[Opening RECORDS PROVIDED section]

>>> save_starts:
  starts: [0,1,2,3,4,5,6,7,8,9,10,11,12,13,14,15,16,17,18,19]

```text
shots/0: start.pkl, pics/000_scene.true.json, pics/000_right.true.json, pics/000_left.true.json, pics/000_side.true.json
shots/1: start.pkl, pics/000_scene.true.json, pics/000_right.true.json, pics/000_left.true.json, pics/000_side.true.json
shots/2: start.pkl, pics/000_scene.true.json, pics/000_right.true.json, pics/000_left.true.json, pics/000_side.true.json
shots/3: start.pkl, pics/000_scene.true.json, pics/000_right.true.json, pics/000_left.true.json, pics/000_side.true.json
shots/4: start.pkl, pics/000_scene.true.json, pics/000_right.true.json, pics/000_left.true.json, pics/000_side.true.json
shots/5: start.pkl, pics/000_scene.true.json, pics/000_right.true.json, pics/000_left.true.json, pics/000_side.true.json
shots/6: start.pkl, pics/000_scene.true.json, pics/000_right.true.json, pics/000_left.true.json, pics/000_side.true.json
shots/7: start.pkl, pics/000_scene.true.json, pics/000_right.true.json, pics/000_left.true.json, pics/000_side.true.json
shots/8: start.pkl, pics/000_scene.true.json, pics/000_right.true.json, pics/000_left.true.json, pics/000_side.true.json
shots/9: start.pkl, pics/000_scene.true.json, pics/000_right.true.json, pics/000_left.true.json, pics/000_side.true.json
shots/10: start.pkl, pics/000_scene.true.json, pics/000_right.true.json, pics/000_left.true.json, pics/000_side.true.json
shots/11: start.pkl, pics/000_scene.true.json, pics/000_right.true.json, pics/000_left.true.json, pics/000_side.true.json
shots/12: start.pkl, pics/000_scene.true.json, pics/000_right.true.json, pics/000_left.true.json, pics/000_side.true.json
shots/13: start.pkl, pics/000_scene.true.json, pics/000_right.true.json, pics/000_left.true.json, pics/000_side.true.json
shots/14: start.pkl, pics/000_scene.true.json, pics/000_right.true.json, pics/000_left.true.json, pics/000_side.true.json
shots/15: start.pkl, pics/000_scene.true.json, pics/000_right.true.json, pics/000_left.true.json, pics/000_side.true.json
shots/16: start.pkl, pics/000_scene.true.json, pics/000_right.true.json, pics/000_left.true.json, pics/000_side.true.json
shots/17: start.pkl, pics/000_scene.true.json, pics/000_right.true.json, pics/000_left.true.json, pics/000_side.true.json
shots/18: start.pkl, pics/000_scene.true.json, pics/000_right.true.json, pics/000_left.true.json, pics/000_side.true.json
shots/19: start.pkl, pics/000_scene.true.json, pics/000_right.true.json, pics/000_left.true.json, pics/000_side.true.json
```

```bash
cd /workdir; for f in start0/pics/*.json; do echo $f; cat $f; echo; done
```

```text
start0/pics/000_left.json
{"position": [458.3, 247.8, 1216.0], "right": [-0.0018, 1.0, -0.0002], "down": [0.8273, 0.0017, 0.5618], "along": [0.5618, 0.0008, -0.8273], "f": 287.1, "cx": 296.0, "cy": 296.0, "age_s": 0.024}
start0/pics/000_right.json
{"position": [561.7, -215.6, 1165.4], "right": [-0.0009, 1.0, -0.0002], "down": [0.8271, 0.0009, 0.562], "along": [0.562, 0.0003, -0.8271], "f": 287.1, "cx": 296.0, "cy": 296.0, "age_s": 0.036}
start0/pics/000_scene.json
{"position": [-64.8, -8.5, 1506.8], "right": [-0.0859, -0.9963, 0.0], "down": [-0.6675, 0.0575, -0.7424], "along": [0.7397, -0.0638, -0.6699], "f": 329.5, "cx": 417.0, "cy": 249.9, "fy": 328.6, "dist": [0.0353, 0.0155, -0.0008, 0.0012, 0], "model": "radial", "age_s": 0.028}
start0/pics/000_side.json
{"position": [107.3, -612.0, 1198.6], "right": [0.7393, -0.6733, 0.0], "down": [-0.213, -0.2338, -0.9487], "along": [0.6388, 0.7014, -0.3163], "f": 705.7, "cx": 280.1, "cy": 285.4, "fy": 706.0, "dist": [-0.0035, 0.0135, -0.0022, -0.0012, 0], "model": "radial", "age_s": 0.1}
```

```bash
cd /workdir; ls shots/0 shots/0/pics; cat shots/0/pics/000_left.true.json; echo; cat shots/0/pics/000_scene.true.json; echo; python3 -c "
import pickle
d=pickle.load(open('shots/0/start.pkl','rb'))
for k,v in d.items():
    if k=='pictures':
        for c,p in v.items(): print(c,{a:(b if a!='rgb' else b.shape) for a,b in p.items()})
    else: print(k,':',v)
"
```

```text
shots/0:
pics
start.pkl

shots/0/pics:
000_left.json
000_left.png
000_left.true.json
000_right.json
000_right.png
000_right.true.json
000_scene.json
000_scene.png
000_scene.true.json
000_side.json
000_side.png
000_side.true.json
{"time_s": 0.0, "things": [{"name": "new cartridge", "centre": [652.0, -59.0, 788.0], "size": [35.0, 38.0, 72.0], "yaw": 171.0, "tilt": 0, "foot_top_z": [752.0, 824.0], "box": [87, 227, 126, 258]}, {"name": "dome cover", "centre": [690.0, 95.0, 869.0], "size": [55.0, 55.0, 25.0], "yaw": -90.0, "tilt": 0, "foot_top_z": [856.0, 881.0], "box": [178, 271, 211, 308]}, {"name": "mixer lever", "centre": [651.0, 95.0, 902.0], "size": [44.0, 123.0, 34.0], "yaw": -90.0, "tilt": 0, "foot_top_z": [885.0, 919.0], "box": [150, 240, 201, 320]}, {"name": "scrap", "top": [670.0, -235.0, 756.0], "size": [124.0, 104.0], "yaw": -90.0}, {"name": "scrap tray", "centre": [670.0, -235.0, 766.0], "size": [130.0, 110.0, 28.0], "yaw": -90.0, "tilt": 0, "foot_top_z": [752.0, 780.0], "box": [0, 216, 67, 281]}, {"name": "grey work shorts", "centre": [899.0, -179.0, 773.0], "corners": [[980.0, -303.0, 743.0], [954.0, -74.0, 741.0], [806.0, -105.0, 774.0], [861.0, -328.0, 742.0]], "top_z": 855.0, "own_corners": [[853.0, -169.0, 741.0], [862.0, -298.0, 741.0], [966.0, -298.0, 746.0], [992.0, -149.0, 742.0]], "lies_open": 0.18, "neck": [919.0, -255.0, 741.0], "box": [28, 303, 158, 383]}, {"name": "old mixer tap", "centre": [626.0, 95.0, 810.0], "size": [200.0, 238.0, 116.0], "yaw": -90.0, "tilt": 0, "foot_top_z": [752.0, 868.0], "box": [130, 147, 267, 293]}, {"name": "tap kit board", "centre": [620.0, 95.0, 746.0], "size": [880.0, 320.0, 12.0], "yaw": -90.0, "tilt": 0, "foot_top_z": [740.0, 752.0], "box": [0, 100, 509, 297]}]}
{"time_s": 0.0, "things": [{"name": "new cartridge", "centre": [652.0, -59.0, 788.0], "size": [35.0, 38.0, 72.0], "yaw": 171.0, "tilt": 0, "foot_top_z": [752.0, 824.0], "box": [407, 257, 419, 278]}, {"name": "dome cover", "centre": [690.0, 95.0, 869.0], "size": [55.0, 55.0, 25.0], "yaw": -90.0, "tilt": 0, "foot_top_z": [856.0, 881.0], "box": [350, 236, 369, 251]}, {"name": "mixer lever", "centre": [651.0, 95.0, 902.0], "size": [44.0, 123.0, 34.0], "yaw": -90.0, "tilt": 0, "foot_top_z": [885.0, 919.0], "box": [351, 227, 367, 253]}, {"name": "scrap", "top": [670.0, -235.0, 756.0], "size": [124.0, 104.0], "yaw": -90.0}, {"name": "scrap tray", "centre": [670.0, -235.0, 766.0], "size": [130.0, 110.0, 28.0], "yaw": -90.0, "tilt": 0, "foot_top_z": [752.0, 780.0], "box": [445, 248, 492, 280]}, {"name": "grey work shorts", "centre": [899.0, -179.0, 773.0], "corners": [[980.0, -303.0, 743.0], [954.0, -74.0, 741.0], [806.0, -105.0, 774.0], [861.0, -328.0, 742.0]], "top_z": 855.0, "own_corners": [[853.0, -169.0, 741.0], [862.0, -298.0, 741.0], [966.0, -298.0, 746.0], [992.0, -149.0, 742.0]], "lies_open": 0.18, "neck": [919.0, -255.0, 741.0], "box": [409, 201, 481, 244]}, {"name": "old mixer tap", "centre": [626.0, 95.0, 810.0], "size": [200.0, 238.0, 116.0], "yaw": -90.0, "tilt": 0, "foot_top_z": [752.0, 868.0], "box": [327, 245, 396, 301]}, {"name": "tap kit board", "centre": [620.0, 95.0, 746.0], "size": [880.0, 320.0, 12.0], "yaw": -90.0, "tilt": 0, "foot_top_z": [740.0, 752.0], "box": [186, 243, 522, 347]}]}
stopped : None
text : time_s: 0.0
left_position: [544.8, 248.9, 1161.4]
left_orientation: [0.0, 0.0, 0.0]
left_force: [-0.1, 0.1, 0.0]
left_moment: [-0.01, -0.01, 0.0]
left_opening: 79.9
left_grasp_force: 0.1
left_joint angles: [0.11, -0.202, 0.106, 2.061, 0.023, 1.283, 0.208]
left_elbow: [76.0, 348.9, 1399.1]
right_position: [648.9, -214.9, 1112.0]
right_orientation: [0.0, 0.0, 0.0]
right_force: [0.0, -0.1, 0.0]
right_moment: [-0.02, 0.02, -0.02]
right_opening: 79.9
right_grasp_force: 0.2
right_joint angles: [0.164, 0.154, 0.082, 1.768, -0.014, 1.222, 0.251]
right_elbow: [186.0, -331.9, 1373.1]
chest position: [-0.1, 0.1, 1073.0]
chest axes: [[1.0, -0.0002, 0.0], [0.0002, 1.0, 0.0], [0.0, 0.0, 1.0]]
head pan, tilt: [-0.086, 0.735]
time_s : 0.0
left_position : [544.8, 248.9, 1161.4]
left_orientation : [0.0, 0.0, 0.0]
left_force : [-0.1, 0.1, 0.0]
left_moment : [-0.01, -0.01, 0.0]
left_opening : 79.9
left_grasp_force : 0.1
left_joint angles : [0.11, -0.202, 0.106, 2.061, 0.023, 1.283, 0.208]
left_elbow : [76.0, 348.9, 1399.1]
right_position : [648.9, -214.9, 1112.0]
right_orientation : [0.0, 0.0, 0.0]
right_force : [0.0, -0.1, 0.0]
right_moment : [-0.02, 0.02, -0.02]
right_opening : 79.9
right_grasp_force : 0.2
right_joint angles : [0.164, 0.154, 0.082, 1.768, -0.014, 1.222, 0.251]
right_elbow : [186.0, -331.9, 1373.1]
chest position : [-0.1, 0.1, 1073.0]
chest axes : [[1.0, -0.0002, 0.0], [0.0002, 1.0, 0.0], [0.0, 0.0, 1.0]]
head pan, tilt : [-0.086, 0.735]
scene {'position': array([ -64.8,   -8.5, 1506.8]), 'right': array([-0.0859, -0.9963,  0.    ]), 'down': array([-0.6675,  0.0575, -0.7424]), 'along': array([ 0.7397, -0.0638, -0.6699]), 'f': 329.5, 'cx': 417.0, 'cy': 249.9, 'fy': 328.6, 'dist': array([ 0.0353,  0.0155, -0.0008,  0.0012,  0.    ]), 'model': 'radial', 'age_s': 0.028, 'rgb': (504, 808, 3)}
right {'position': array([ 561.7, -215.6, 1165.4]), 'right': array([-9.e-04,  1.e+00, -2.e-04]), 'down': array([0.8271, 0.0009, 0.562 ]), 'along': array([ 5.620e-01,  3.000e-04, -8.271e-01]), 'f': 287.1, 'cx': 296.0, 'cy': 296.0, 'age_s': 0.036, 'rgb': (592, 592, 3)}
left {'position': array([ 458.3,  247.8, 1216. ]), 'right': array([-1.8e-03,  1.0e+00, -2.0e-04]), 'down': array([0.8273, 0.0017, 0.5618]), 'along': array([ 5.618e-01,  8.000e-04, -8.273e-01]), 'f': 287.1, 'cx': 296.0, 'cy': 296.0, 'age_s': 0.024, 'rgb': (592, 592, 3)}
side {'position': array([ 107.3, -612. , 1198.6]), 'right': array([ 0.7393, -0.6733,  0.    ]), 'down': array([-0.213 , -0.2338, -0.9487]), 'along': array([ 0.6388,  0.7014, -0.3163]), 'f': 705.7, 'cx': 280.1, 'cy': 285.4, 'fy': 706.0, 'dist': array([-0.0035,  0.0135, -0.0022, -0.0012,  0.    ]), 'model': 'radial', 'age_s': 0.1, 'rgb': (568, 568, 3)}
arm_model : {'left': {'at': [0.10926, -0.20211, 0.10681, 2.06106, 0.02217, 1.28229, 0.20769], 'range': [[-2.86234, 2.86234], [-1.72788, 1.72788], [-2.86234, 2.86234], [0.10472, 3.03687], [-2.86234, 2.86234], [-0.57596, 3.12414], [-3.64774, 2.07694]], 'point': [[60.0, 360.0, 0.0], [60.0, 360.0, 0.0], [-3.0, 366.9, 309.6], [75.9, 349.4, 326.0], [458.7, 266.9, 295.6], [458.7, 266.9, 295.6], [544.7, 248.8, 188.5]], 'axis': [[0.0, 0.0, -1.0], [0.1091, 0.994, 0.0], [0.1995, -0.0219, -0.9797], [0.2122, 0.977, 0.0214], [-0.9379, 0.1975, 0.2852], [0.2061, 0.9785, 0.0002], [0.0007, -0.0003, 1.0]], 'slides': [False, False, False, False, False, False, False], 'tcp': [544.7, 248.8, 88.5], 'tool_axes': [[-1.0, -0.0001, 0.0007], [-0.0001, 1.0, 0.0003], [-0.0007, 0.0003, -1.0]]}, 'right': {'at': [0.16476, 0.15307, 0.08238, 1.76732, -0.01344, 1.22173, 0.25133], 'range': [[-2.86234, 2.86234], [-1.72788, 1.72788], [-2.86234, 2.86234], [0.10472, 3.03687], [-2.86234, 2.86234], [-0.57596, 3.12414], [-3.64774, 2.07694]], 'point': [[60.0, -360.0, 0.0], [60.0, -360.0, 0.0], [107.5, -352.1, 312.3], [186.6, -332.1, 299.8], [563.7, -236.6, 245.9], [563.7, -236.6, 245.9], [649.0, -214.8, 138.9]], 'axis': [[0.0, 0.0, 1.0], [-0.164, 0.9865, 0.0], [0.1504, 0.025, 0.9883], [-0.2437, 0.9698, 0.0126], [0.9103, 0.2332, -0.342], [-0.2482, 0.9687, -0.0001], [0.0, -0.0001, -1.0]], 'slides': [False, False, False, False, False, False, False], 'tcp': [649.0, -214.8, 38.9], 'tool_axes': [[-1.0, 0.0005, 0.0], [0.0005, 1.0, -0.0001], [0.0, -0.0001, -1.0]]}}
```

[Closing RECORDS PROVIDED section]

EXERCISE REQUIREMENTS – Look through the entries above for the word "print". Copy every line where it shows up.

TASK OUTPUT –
        for c,p in v.items(): print(c,{a:(b if a!='rgb' else b.shape) for a,b in p.items()})
    else: print(k,':',v)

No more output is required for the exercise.